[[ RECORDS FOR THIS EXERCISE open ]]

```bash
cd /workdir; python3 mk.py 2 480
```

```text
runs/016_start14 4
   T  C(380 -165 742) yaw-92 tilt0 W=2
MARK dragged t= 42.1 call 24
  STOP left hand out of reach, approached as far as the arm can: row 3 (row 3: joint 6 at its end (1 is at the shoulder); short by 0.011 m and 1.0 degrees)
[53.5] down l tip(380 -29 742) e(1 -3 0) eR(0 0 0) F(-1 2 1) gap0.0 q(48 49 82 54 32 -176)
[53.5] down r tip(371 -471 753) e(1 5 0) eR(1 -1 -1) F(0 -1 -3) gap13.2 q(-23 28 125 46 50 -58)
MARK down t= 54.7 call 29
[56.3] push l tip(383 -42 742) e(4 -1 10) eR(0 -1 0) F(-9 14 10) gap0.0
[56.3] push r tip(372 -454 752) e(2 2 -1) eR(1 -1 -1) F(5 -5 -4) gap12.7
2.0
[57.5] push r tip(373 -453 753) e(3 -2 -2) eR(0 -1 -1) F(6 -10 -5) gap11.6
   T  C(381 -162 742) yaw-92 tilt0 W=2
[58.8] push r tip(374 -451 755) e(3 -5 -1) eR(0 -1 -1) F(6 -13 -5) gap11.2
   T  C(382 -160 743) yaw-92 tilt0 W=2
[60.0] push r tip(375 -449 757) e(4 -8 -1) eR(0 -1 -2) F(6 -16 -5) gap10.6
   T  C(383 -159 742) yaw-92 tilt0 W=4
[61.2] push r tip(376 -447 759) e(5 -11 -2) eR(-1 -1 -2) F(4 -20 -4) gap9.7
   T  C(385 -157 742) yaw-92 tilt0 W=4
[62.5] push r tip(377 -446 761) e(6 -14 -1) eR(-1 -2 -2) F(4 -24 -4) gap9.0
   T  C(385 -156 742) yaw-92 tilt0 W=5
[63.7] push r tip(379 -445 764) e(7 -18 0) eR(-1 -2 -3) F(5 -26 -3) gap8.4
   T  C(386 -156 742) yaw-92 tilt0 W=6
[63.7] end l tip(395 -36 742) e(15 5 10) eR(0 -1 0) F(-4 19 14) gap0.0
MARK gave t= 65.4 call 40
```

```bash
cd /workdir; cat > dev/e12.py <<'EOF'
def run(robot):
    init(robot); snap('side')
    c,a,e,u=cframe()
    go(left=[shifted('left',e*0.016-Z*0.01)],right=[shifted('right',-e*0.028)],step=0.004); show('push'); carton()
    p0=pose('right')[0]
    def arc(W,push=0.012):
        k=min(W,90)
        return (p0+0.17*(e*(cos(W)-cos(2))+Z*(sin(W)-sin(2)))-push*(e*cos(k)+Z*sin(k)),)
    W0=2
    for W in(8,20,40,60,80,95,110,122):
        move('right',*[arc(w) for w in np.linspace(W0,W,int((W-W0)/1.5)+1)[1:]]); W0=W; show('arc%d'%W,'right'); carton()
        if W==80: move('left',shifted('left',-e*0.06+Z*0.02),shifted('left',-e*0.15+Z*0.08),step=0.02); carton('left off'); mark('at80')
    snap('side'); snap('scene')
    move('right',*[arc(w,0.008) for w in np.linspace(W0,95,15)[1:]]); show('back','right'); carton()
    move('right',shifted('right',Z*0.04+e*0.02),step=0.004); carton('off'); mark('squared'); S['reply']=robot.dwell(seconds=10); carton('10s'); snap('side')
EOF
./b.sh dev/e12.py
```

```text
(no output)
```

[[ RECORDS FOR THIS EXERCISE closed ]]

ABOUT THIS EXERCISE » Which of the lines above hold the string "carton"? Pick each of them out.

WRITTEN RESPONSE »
    go(left=[shifted('left',e*0.016-Z*0.01)],right=[shifted('right',-e*0.028)],step=0.004); show('push'); carton()
        move('right',*[arc(w) for w in np.linspace(W0,W,int((W-W0)/1.5)+1)[1:]]); W0=W; show('arc%d'%W,'right'); carton()
        if W==80: move('left',shifted('left',-e*0.06+Z*0.02),shifted('left',-e*0.15+Z*0.08),step=0.02); carton('left off'); mark('at80')
    move('right',*[arc(w,0.008) for w in np.linspace(W0,95,15)[1:]]); show('back','right'); carton()
    move('right',shifted('right',Z*0.04+e*0.02),step=0.004); carton('off'); mark('squared'); S['reply']=robot.dwell(seconds=10); carton('10s'); snap('side')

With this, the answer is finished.